Saturday was the Continental League Speech and Debate Tournament at Douglas County High School. I had been working on my Humor piece over winter beak, and I'd also been spending a lot of time with Ms. Graham trying to perfect it. We made a BUNCH of changes, from one of my voices to where I put my intro. At the other tournaments I had gone to I never ranked higher than 3rd in my rounds. Well, I placed 6th overall in Humor. My first round I was ranked 1st. My second round, 4th(I knew my round wasn't as good as it could have been, I stumbled in the beginning and it threw me off). And my third round, I ranked 2nd. It was incredible! My friend Shamita was doing Humor for the first time, so she was freaking out. Not to mention in her first round there was a girl performing her exact same piece. Well, Shamita tied for 1st place! She was stunned. She deserved it, she worked really hard. Ok, I'll admit, I was a tad jealous. I mean, I wanted to place in the top three--not to mention get the medal--, but at least Shamita got 1st. I got another ribbon for my lovely collection. But, hey, there are always other tournaments...

My journey to lettering is getting closer to an end...

Sunday, January 15, 2006

Make My Life a Teen Novel!

I just read the newest Meg Cabot book, Avalon High. Her books are my weakness, they fulfill my need for teen drama. Give me a volume of The Princess Diaries series, The Mediator series, or anything of hers for that matter, and I go nuts. She is what I spend my Barnes and Noble gift cards on more often than not. Yes, I admit, it is slightly sad. But I love them. A lot.
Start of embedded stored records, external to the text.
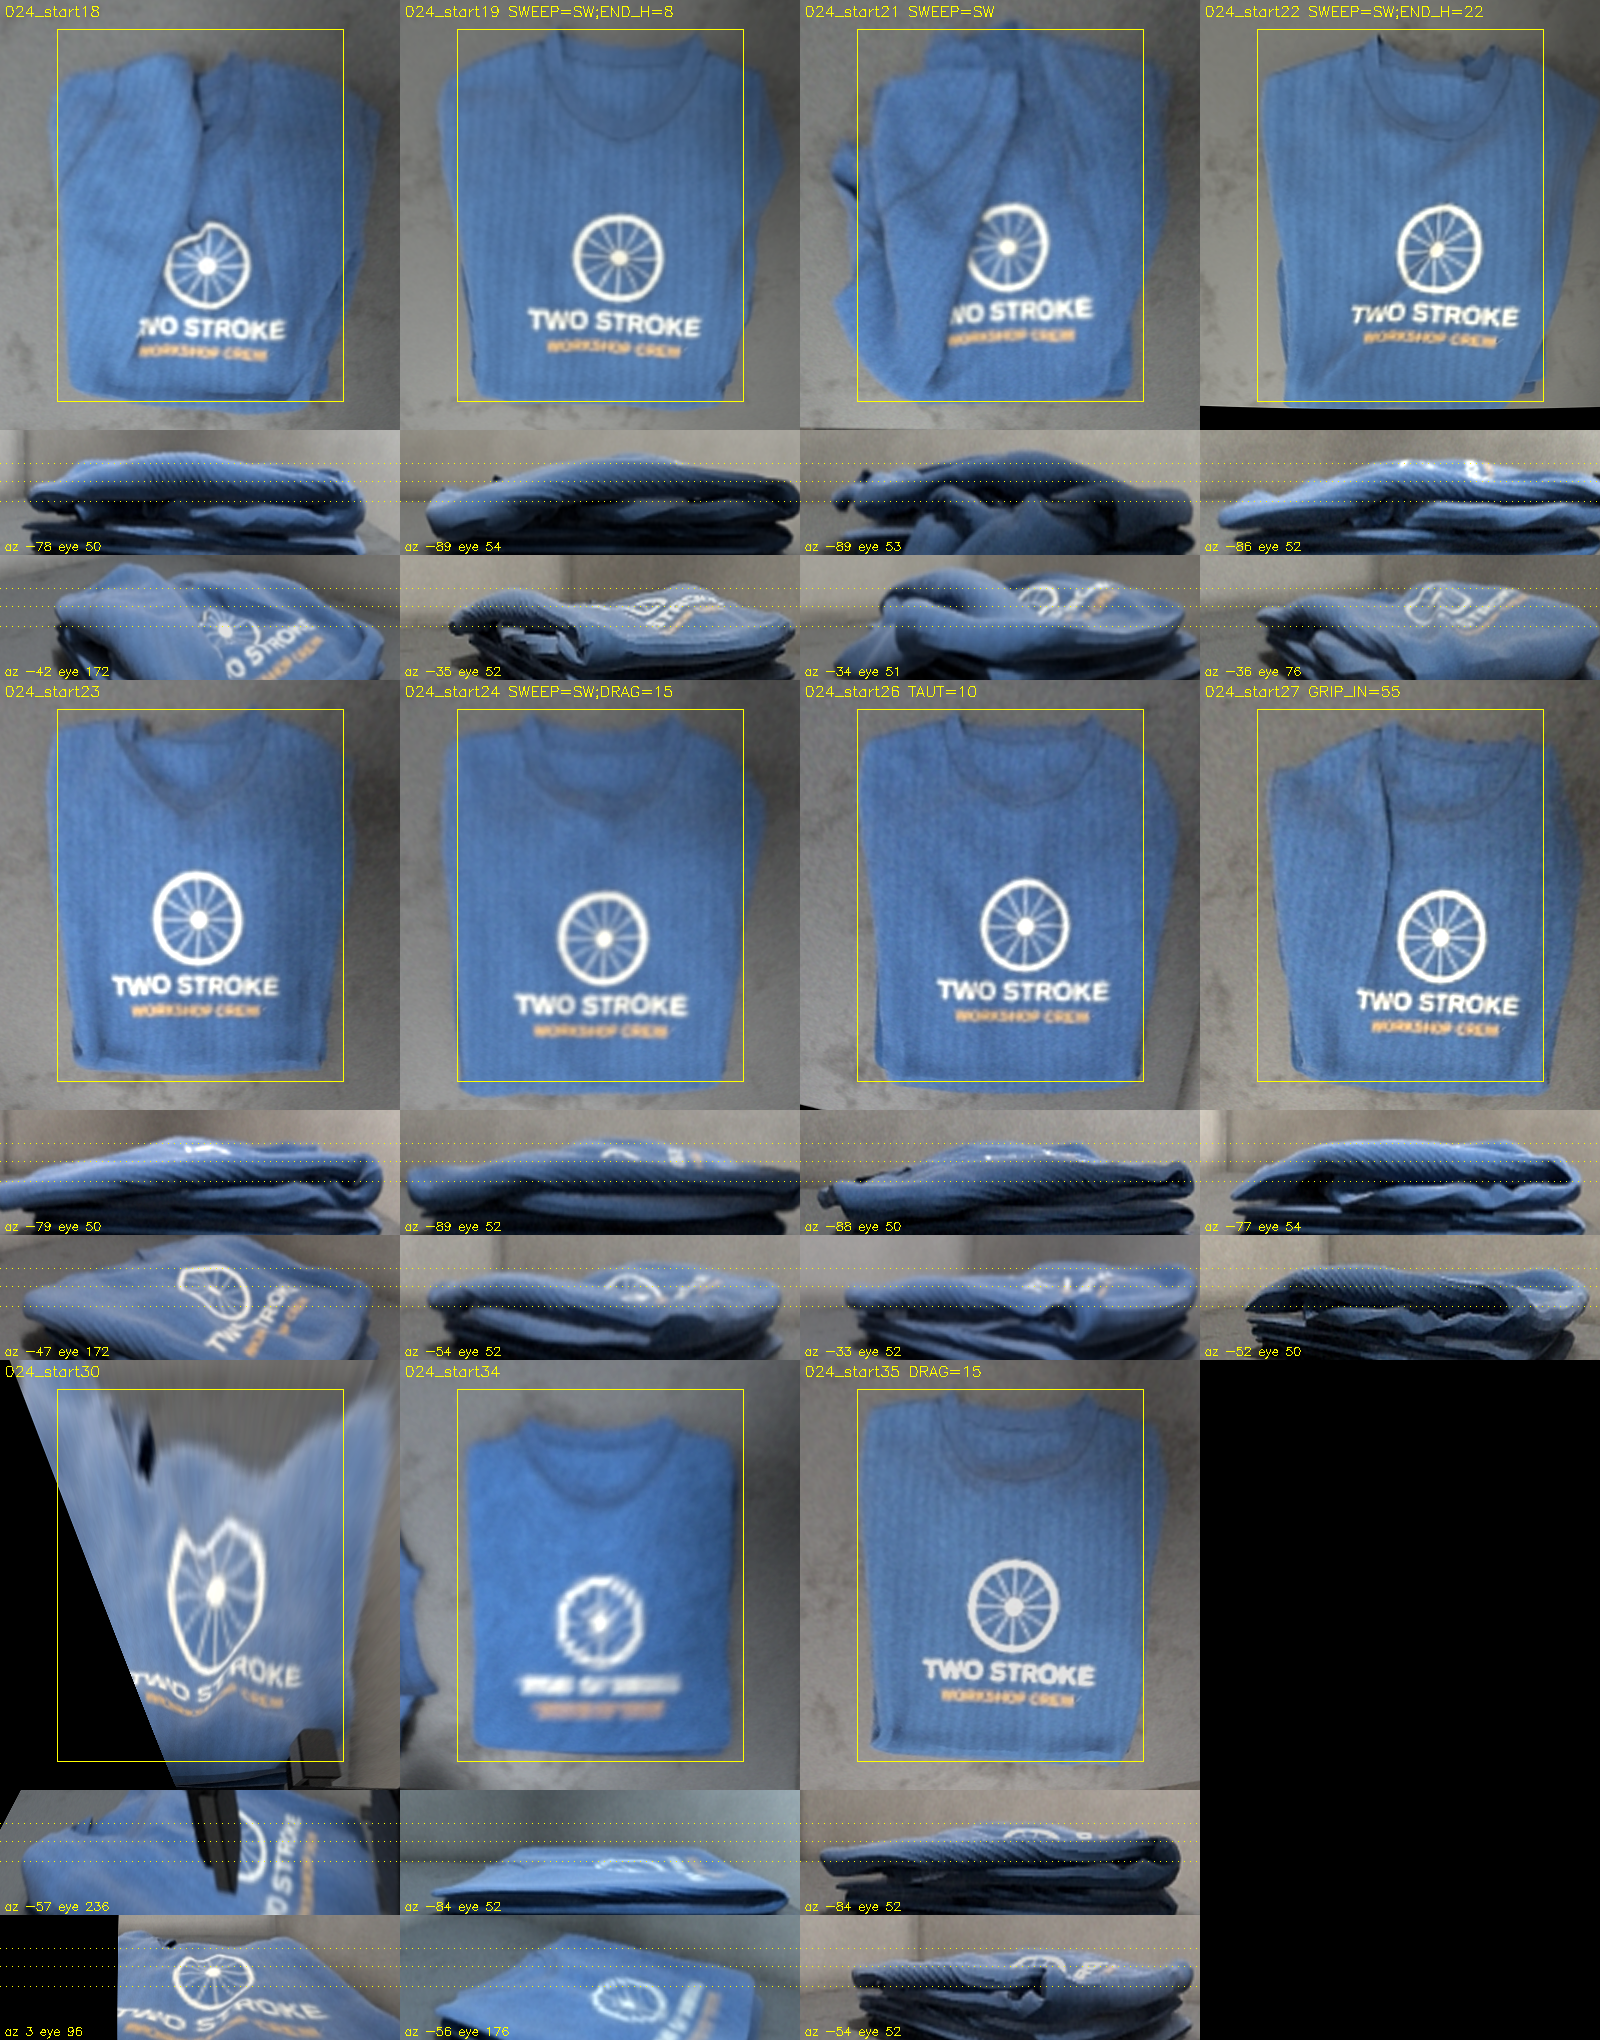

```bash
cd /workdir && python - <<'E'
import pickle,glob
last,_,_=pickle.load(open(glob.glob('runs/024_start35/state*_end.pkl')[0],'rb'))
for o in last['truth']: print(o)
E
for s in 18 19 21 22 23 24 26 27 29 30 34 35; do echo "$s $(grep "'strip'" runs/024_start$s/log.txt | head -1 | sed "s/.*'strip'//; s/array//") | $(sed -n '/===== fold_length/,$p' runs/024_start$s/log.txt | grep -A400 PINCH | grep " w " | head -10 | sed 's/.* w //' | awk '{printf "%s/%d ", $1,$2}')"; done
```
Every time I read one of Cabot's novels, or almost any other teen novel, I start to wonder why real life can't be that way. Ok, again, I must be losing my mind. But if you really think about it, the girl always ends up with the guy, and everything is happy in the end. It makes my life seem boring. I mean, in All American Girl, Sam saves the president's life, becomes the Teen Ambassador to the UN, and finds out that David, the president's son, likes her back, all while becoming an incredible artist and discovering who she really is. The Princess Diaries series is almost the same, except Mia finds out she is the princess of a small European country, then she also gets the guy, in this case her best friend's older brother. Ok, not so realistic, but it really makes me yearn for that kind of life.

I mean, who wouldn't want to get everything they want in the end? Life would be so nice. Call me crazy, but this is kinda my fantasy, to have the perfect teen novel life.

And while I'm at it, a shout out to Meg Cabot--Keep it up, and if you get a chance, could you rewrite my life?

Monday, January 09, 2006

Is There Somebody in My Head Telling Them This?

This is kinda creepy. I was just checking my email, and I have it set so that my horoscope comes up when I sign in. This is what it said for today. Kinda crazy how it really relates to me, I mean, this is me to a T!

"If you have always felt the desire to do something as a writer, dear Cancer, now is the time to take the plunge. You certainly don't lack the imagination! The problem you have may be that you have more difficulties taking your prose seriously. Don't think so seriously about being a "Writer" with a capital "W." Just write! And above all, don't hesitate to let people read what you write. A writer's group would be a great way for you to come out of hiding."